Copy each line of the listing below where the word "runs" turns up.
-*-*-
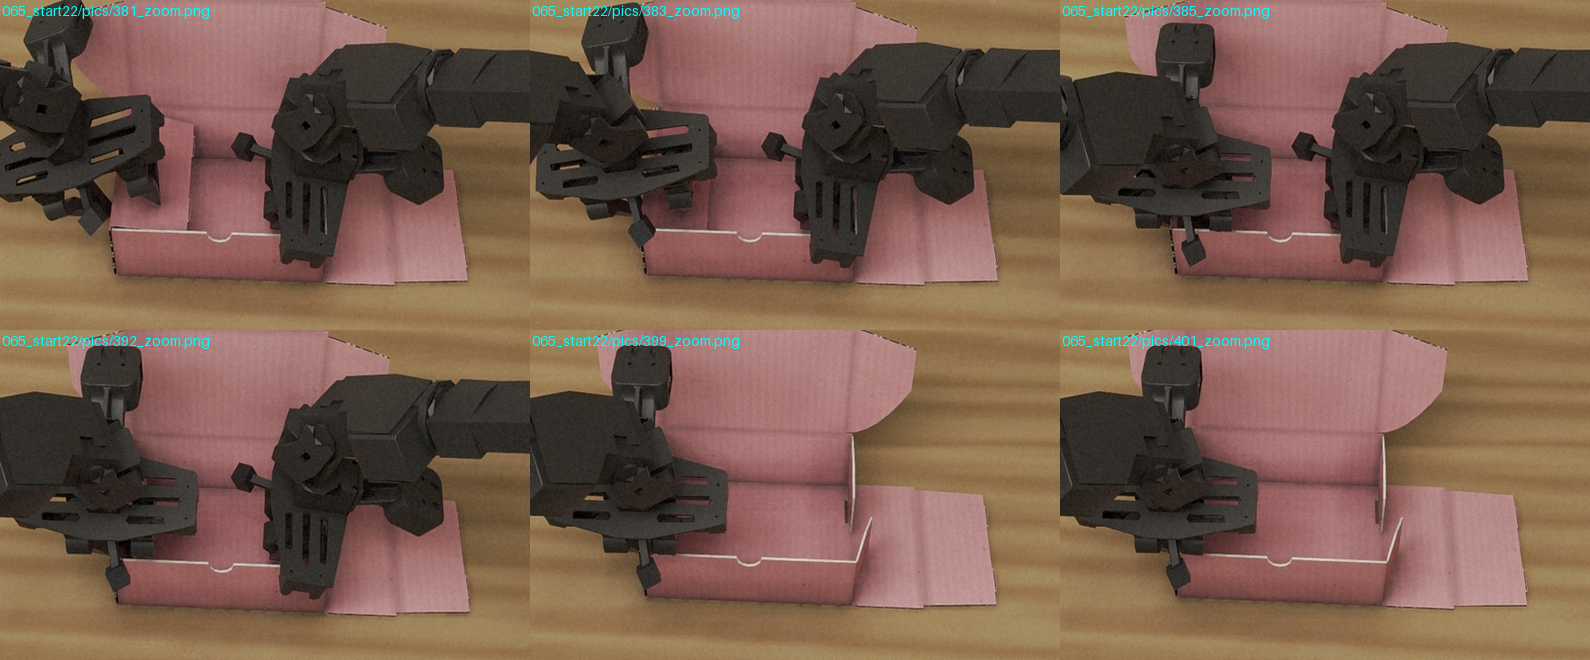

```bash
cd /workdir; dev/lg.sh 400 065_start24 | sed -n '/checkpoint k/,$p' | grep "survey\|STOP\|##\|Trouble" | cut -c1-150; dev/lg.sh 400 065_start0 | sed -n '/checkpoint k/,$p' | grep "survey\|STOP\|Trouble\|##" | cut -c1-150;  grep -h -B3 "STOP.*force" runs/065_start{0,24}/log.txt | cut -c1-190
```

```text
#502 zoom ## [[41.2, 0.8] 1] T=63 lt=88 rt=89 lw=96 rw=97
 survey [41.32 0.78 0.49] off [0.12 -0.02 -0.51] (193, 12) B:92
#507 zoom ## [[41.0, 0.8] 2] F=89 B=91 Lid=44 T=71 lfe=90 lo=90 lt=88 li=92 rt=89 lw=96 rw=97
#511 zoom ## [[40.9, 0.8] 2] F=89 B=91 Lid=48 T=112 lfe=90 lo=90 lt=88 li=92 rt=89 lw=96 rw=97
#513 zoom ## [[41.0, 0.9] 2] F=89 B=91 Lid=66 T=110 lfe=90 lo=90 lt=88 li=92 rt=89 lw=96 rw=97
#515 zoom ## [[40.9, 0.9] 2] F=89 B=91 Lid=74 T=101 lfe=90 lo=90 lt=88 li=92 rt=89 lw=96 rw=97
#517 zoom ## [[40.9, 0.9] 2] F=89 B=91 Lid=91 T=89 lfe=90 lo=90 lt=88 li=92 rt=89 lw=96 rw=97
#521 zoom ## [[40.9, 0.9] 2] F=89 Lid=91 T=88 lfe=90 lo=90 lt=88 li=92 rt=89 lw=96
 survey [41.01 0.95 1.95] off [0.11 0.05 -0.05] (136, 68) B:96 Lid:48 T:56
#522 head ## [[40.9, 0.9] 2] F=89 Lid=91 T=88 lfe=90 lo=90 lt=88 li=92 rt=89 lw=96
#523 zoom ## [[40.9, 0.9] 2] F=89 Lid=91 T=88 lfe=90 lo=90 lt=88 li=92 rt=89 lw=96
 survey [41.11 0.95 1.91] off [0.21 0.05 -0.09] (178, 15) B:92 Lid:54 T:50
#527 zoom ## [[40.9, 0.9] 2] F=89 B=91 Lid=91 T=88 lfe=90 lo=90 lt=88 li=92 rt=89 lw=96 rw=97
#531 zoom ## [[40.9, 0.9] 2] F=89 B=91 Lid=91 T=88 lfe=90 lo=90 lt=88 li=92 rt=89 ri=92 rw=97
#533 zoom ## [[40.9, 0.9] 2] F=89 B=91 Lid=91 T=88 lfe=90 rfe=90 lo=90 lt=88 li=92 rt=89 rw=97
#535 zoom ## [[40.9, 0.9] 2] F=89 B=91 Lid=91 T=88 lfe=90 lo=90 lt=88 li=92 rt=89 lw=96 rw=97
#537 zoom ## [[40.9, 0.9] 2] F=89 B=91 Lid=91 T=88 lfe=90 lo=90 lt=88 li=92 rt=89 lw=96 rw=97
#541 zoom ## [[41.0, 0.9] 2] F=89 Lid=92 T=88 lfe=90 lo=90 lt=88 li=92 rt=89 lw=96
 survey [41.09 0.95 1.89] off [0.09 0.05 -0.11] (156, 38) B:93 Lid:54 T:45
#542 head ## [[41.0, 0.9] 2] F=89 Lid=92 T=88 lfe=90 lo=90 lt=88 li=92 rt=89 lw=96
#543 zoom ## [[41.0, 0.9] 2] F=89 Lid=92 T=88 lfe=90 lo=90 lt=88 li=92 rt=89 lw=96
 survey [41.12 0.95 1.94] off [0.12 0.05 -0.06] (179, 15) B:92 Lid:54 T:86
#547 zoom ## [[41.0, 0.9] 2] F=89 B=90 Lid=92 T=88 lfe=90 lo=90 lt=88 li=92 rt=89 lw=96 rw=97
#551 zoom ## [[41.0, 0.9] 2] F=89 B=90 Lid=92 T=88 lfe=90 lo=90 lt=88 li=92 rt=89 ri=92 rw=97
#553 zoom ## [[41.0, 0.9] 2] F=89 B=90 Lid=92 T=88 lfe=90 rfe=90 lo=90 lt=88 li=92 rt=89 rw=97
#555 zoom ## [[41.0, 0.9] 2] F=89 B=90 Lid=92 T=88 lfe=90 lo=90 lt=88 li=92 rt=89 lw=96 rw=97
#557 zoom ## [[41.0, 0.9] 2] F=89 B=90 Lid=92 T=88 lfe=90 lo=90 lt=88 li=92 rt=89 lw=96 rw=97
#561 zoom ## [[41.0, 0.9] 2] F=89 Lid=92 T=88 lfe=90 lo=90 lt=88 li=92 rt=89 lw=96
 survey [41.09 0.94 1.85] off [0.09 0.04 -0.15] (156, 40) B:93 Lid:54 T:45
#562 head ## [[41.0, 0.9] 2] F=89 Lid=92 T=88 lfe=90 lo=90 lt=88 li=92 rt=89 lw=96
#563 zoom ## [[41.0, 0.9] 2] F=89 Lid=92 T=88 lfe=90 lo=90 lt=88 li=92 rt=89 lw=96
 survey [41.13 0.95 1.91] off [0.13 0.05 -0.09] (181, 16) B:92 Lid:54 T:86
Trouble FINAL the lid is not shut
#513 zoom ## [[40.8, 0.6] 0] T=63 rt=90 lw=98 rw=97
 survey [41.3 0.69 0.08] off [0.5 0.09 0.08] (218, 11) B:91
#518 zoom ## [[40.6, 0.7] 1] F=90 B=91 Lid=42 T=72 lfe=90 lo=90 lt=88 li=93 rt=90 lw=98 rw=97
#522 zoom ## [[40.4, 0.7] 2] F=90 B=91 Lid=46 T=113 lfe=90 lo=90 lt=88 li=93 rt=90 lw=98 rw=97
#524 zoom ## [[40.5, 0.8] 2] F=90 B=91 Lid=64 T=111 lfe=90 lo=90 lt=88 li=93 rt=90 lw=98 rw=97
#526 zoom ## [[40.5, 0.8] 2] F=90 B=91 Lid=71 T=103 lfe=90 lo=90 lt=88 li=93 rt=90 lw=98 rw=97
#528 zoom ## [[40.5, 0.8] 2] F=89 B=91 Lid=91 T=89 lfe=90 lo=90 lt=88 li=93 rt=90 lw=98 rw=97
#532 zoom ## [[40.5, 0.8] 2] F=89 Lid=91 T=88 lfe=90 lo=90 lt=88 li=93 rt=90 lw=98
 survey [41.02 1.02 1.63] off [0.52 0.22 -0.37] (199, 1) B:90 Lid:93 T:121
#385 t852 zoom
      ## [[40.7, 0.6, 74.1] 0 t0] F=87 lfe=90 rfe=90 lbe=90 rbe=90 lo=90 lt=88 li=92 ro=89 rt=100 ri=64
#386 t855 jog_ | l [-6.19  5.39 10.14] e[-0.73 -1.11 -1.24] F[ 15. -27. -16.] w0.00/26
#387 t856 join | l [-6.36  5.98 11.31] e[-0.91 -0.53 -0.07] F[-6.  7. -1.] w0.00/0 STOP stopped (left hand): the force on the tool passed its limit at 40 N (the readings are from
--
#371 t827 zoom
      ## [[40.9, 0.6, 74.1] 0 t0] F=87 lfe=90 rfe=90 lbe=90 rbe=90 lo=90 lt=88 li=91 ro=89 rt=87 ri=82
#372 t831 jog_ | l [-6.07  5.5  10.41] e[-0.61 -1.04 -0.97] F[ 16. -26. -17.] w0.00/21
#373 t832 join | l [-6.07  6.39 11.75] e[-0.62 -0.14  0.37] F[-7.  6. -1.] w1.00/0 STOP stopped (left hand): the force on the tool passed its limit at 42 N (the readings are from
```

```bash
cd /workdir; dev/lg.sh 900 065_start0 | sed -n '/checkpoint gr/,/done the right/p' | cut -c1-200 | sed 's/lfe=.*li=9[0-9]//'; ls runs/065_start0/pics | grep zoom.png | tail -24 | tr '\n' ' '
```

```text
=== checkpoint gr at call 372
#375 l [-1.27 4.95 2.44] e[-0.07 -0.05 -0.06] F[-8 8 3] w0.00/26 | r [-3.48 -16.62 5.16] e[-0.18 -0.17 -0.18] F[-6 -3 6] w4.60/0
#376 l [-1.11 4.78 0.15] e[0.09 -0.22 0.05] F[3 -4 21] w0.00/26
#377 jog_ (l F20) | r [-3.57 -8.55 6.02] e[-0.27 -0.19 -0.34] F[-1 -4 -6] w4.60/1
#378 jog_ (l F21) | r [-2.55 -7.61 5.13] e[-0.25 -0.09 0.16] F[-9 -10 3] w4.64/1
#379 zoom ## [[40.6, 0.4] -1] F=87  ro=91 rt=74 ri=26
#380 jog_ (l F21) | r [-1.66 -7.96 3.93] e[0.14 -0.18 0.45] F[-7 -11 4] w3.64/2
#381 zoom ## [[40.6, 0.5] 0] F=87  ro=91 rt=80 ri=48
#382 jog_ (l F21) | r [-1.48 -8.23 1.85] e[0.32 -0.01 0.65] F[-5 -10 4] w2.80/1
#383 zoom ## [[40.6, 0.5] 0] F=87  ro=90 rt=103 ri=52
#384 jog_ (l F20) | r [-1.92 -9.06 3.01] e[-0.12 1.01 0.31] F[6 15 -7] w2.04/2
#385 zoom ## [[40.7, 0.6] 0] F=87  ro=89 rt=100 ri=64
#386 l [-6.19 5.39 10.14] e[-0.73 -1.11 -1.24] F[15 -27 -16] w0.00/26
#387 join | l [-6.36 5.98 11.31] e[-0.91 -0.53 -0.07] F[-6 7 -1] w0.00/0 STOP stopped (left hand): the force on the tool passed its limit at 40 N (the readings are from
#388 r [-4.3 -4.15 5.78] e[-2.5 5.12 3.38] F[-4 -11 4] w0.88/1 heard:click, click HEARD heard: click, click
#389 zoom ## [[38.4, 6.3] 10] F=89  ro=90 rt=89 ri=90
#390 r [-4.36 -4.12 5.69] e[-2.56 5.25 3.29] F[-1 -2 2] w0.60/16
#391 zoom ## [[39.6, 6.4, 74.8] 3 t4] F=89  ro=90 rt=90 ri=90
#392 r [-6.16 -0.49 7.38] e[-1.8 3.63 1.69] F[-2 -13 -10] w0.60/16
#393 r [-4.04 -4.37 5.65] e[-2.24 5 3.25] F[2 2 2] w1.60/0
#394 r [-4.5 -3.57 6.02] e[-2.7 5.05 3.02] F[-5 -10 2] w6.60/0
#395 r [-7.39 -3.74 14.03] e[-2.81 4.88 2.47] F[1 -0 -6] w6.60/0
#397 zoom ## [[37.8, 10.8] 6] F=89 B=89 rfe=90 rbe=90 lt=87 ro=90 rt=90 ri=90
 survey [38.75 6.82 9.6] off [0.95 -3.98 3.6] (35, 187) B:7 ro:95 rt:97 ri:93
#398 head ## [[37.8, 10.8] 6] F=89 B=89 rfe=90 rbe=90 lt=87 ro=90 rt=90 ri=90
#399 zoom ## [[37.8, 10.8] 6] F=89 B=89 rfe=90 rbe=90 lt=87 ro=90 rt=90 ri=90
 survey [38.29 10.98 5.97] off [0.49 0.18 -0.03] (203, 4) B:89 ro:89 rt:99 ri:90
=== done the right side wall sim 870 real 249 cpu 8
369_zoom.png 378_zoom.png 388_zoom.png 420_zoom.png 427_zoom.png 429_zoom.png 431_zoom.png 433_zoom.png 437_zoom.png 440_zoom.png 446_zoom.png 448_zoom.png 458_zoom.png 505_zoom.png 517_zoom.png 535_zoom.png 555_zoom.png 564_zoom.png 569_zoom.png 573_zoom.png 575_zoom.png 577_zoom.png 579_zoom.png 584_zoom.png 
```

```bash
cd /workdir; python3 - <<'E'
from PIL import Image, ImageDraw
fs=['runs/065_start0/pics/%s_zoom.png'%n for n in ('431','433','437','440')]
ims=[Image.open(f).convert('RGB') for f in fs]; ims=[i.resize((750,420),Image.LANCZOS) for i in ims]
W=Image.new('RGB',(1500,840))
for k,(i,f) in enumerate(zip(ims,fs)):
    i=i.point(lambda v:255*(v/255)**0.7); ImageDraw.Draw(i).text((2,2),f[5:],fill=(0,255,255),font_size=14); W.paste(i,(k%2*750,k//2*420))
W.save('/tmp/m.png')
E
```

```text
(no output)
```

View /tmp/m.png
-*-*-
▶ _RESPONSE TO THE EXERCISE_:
cd /workdir; dev/lg.sh 400 065_start24 | sed -n '/checkpoint k/,$p' | grep "survey\|STOP\|##\|Trouble" | cut -c1-150; dev/lg.sh 400 065_start0 | sed -n '/checkpoint k/,$p' | grep "survey\|STOP\|Trouble\|##" | cut -c1-150;  grep -h -B3 "STOP.*force" runs/065_start{0,24}/log.txt | cut -c1-190
cd /workdir; dev/lg.sh 900 065_start0 | sed -n '/checkpoint gr/,/done the right/p' | cut -c1-200 | sed 's/lfe=.*li=9[0-9]//'; ls runs/065_start0/pics | grep zoom.png | tail -24 | tr '\n' ' '
fs=['runs/065_start0/pics/%s_zoom.png'%n for n in ('431','433','437','440')]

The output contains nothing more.